En el primer ensayo de la brillante colección La traducción del mundo (Alfaguara) que acaba de aparecer, el escritor colombiano Juan Gabriel Vásquez se refiere a este don del lenguaje novelesco para “explorar la forma en que los otros viven ‘su vida entera’”, citando la afortunada frase de Ford Madox Ford. Vásquez se refiere a la capacidad de la novela en relación a los personajes por “explorar sus vidas invisibles desde sus vidas invisibles”. A propósito de ello, nos recuerda, Lazarillo de Tormes ya había hablado de escribir su historia para que “se tenga entera noticia de mi persona”.

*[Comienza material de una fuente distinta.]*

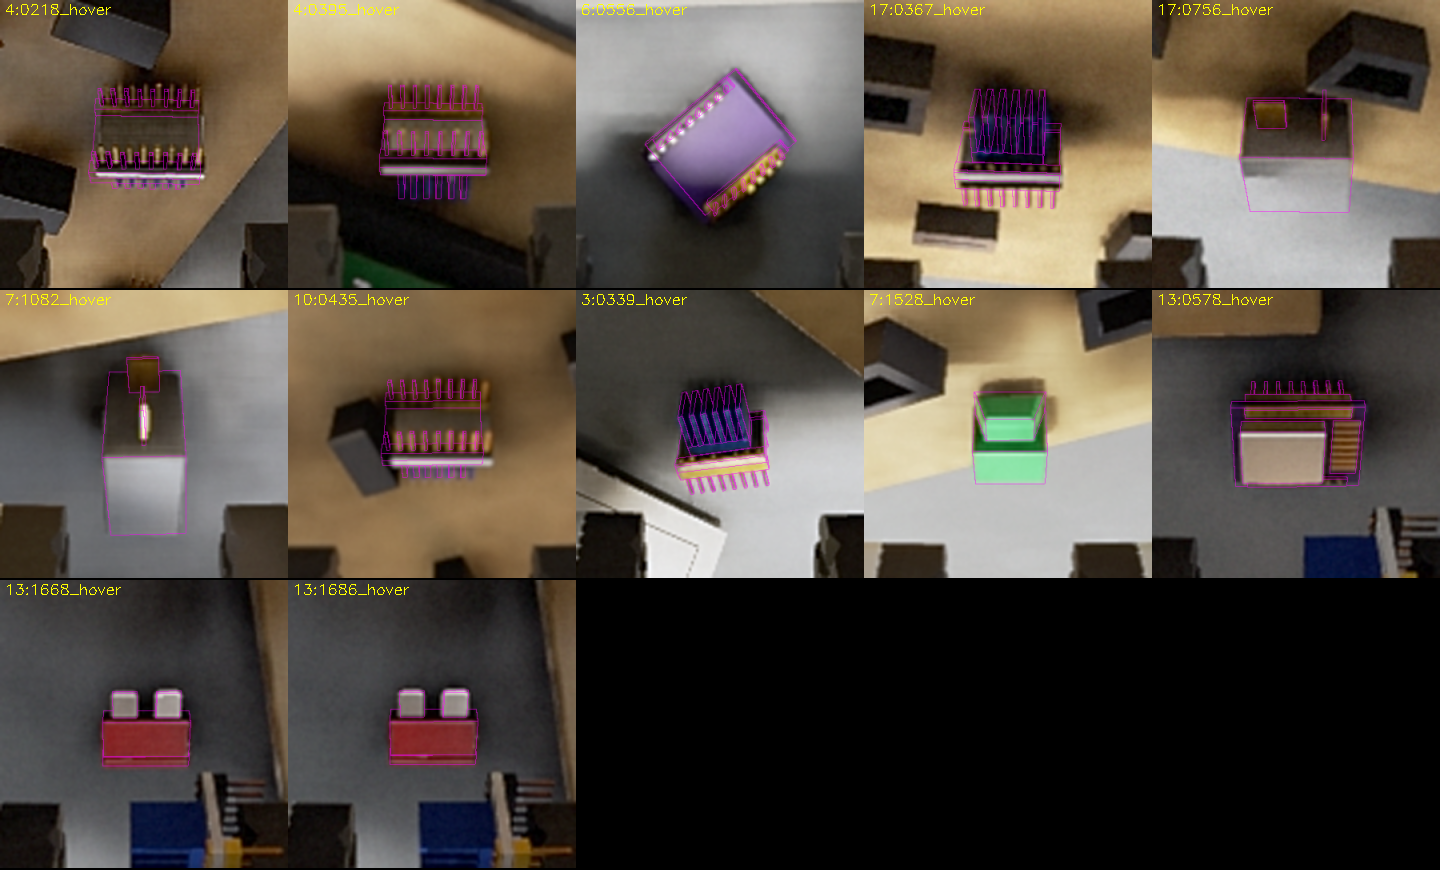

La traducción del mundo recoge las cuatro conferencias Weidenfeld que el autor dio en la Universidad de Oxford a fines del año pasado. Los cuatro ensayos (“La mirada de los otros”, “Tiempo y ficción”, “Contar el misterio” y “Para la libertad”) se leen como una afirmación del poder que tiene el lenguaje narrativo para dar cuenta del individuo, en cualquier nivel de la escala social. El hecho de admitir en su escenario ficticio a una vasta galería de la sociedad, un rasgo que se inicia precisamente con el Lazarillo en español y con Robinson Crusoe en inglés, es una señal de la vastedad y a la vez del poder de la novela por afirmar un hecho central. La realidad siempre es relativa, el poder es ambiguo y la verdad última nunca existe. La sociedad, según Ricardo Piglia, es “una trama de relatos”. La novela ofrece una diversidad de historias, a diferencia del poder que busca una narrativa absoluta. Es por eso que la novela es una apuesta por la relatividad y la ironía (que se inician con la modernidad y con El Quijote), lo que puede provocar “la carcajada del paje”. El libro ofrece versiones nuevas y fascinantes sobre un tema eterno. La capacidad de vivir en los demás y en uno mismo a la vez. Cada narrador, pero también cada personaje, hace una traducción del mundo.